The term ‘invasive species’ is most commonly associated with species which have been introduced to new areas by human activity (such as Eurasian species in Australia), but also applies to species that have been able to expand to new areas within their native ranges due to human activity. Activities such as road building, agriculture and mineral extraction have been shown to enable some species to expand their ranges in such a way, generally at the expense of other species.
The Sicklebush, Dichrostachys cinerea is a deciduous, woody Leguminous shrub or small tree native to the Sahel and Sudan regions of Africa and the southern part of the Arabian peninsula. It produces seed pods with a strong smell that are attractive to browsing animals, which eat the pods and spread the seeds to new areas. When established in an area it is very hard to get rid of, as it is a tough, thorny woody plant which produces networks of persistent underground roots from which new plants can grow, as well as large numbers of seeds which can survive in the soil for at least five years before germinating. The plant has become established around boreholes (artificial water-holes) in cattle farming areas in many parts of Africa, where it modifies the environment, replacing open grassland with a dense shrubby woodland, which is often then invaded by larger trees excluded from grassland by grazing animals, eventually resulting in the replacement of the original grassland with mature forests.
Due to the difficulty of removing Dichrostachys cinerea once it becomes established, efforts to control the plant currently revolve around the manual collection of seed pods before they become ripe, in order to prevent the plant from spreading further. However this is extremely labour intensive and of limited effectiveness, making gaining a better understanding of the plant in order to establish more effective methods of controlling it a priority for agricultural scientists in affected parts of Africa.
In a paper published in the journal Nature Conservation on 8 August 2014, Clarice Mudzengi of the Department of Research and Specialist Services at the Makoholi Research Institute, Shakkie Kativu of the Department of Biological Sciences at the University of Zimbabwe, Everson Dahwa, also of the Department of Research and Specialist Services at the Makoholi Research Institute, XavierPoshiwa of the Department of Animal Science at the University of Zimbabwe and Chrispen Murungweni of the Department of Animal Production and Technology at the Chinhoyi University of Technology describe the results of a study of the impact of Dichrostachys cinerea on soil chemistry and herbaceous plant diversity on cattle rangelands on a farm to the north of Masvingo in eastern Zimbabwe.
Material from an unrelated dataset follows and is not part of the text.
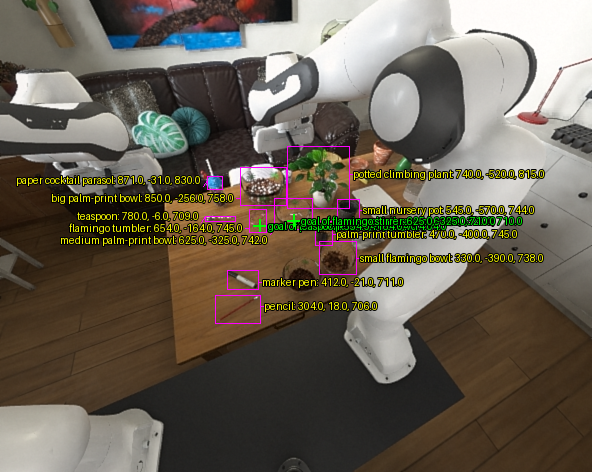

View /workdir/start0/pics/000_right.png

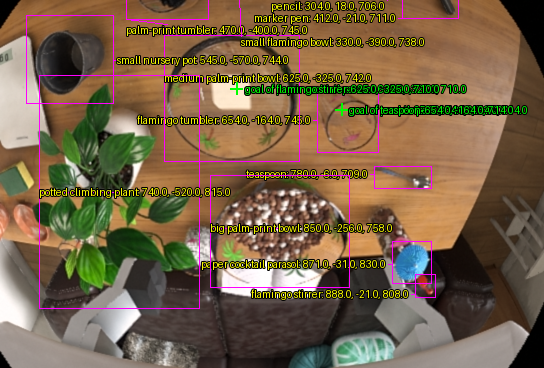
The area is located at a mean altitude of 1163 m above sea-level and has a semi-arid climate, with recorded temperatures ranging from 13.3˚C recorded in June to 21.8˚C recorded in October. The soil is generally poor in nutrients, particularly nitrogen, sulphur and phosphorus, being dominated by granite-derived sandy loams.
Mudzengi et al. found 26 species of grasses and herbaceous plants living in areas that had been colonized by Dichrostachys cinerea, compared to 32 species in areas that had not. However this was not just a simple loss of biodiversity, as eight of the species found in invaded areas were not found in the uninvaded areas, suggesting that the presence of Dichrostachys cinereawas also facilitating the spread of these species.
The soil in areas where Dichrostachys cinerea had become established had raised levels of nitrogen, phosphorous and potassium compared to uninvaded areas. As a Legume Dichrostachys cinerea is known to fix nitrogen in the soil, but this is clearly not the only factor present. Mudzengi et al. suggest that the raised nutrient levels may be associated with the layer of leaf-litter established around the deciduous shrubs (which returns nutrients to the soil), or with competitive exclusion of plants using high levels of nutrients. The establishment of new Dichrostachys cinerea patches did not seem to be affected by soil chemistry.
The invasive plants found in Dichrostachys cinerea patches but not in uninvaded areas are predominantly Grass species typically found on disturbed ground, and often very tolerant of low nutrient levels. This suggests that these invasions are facilitated by the exclusion of other plant species which might otherwise outcompete them, rather than directly due to the modification of the soil chemistry.
Plants being excluded by the presence of Dichrostachys cinerea may have problems adapting to the altered soil chemistry, or may be excluded by reduced light levels available beneath the plants. Dichrostachys cinerea produces a fairly dense canopy, greatly reducing the amount of light to plants growing beneath it. In addition it produces a layer of leaf litter, which further reduces the light available to new seedlings; this is particularly efficient in excluding plants with small seeds that store little in the way of nutrients and which need to start photosynthesizing soon after germination (this includes most herbaceous plants with wind-blown seeds).